In constructing Gilead, the women are herded to a stadium and not allowed to relieve themselves. They slowly rot into the unkempt, bathed in their own putrid smells and their souls reduced to a limp withering. As the days blur, and their captivity festers, the women ossify into creatures of neglect and dilapidation, their collective wills quivering and worn out. And in this decrepit morass, we see the birth of Aunt Lydia, a Chief Justice in pre-Gilead, who is baited with a clean bathroom in a hotel room, with clean sheets and running water and food that isn’t an onion soup. “The Bathroom was white, I had forgotten how white looked like”- she writes.

The plot itself is racy, and every page is furiously turned, in a never-ending conflict between dwelling on the beautifully crafted sentences to unearthing the turn in the weave.

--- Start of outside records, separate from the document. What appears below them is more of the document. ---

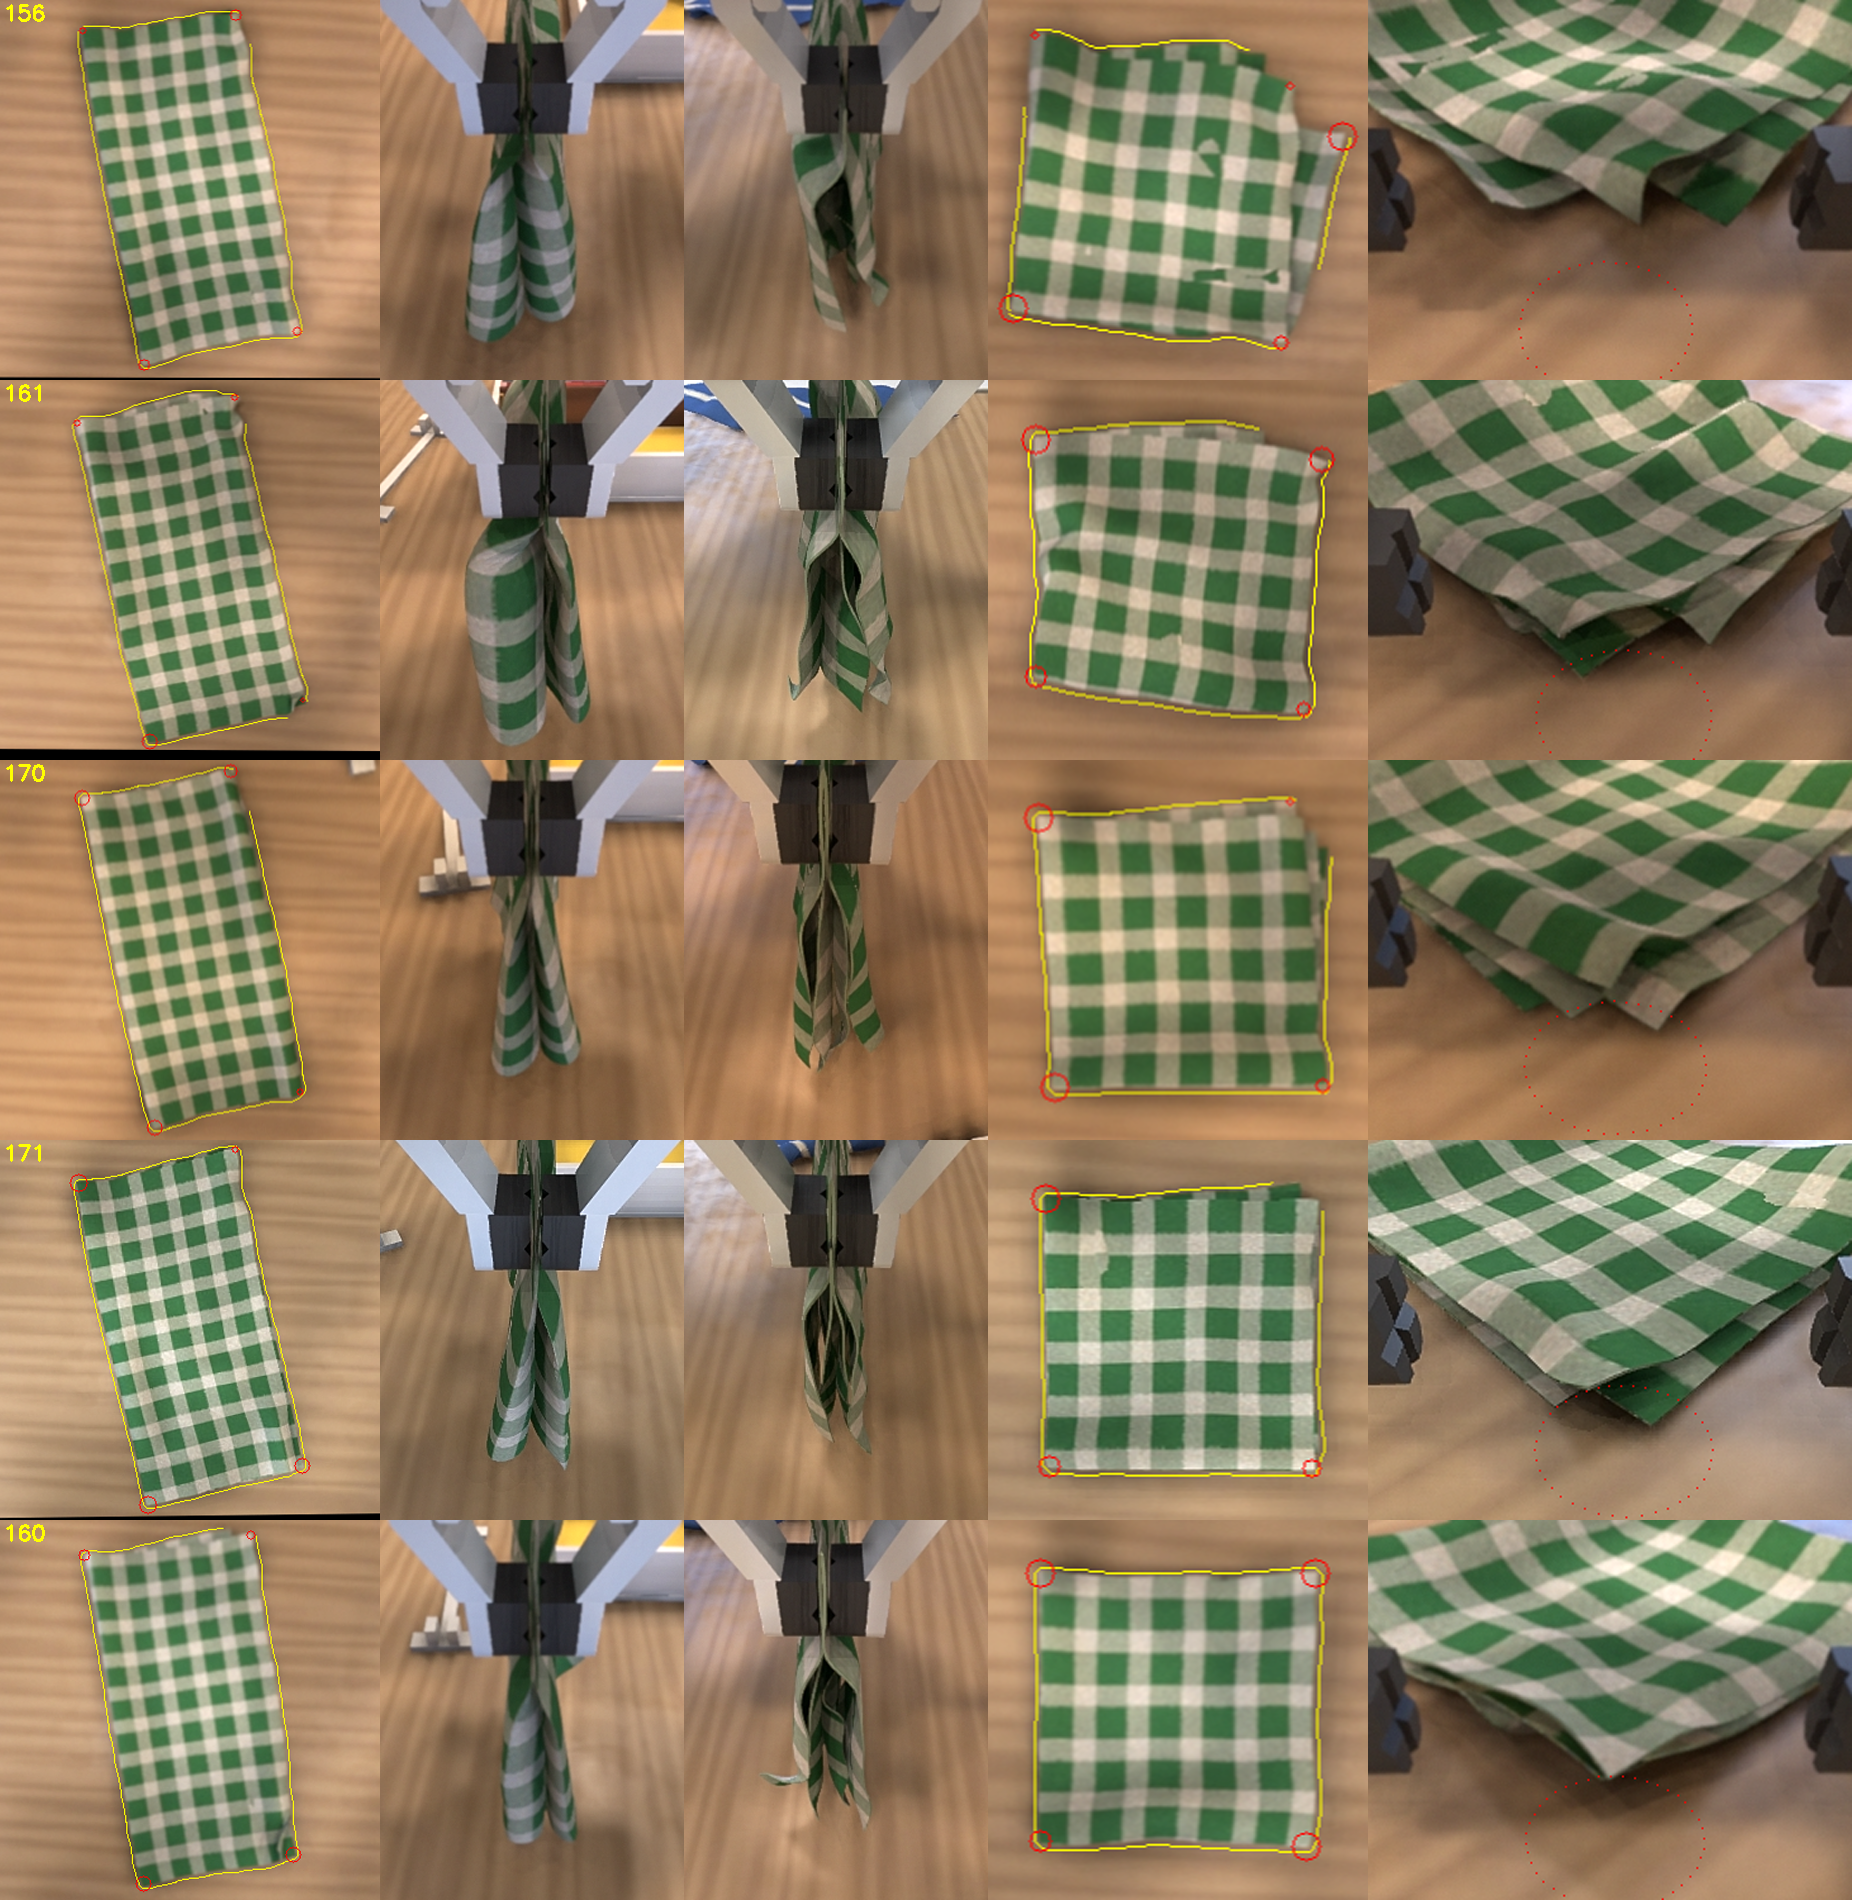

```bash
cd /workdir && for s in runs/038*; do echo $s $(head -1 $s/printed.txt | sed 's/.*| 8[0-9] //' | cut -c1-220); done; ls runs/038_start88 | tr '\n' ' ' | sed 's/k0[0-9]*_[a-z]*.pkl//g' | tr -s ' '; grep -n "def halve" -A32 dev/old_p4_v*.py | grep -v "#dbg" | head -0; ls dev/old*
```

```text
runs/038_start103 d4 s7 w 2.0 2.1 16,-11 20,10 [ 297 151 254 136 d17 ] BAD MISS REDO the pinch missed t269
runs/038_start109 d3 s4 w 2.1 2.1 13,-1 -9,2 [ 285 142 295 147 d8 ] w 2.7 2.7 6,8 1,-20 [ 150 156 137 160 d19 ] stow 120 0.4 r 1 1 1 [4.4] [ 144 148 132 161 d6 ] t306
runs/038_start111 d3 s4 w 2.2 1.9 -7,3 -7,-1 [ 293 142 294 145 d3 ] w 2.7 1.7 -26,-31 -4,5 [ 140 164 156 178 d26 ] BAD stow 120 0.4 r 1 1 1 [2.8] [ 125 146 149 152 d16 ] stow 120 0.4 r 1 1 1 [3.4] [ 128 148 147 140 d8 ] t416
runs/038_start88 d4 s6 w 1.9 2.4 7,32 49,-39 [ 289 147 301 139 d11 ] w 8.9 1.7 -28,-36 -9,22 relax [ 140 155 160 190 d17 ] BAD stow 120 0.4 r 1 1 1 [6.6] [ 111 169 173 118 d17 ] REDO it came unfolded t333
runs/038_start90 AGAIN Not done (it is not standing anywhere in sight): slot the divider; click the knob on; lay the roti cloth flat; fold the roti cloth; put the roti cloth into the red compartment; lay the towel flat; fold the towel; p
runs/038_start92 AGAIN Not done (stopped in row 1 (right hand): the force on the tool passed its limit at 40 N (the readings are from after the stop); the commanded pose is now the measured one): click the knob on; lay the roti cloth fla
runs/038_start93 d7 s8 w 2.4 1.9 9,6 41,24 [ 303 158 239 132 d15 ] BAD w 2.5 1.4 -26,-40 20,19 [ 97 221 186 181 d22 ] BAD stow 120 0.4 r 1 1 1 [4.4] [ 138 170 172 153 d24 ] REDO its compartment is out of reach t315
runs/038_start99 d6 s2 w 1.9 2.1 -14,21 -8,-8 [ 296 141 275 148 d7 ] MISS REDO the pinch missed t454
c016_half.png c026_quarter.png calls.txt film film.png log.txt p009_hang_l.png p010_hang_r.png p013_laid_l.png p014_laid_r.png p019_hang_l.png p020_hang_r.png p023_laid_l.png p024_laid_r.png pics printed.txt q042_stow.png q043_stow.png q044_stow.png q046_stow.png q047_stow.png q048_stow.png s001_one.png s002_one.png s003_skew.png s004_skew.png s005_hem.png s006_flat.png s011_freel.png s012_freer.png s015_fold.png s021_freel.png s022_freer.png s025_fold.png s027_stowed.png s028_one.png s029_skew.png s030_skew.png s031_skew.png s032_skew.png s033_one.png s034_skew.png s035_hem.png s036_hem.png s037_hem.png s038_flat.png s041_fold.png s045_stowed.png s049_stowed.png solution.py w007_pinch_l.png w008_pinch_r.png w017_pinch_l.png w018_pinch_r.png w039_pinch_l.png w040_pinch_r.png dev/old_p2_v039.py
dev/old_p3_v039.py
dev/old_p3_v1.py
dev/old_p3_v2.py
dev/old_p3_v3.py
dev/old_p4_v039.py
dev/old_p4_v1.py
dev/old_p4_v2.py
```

Testaments is narrated through the POV of Offred’s daughters, hence we never get to see Offred, but she’s a phantom, an ethereal dwelling, a footprint, a rustle, a grip, in the pauses.

Testaments end with hope; does not leave the reader stranded in the oppressive wilderness of Puritanism, speaks to you about the inevitability of the Resistance, and the triumphant grit in the pip-squeak of numbers that choose to stand against, that know they are affronting a Goliath, but don’t balk anyway.

Aunt Lydia, in her final sermon to us readers, writes- “I hope the Lipstick has made a comeback in your times. They didn’t exist during ours”

After clamping the last page shut, of my beautiful hardcover, I smeared some startling red lipstick and went out, met the girls, and bought each of them a dark, purple-pink concoction of lip paint, titled ‘The Witch’s Snare’.

This wasn’t a book, this was a phantom walk into the throes of Gilead, right into the seams of its tyranny.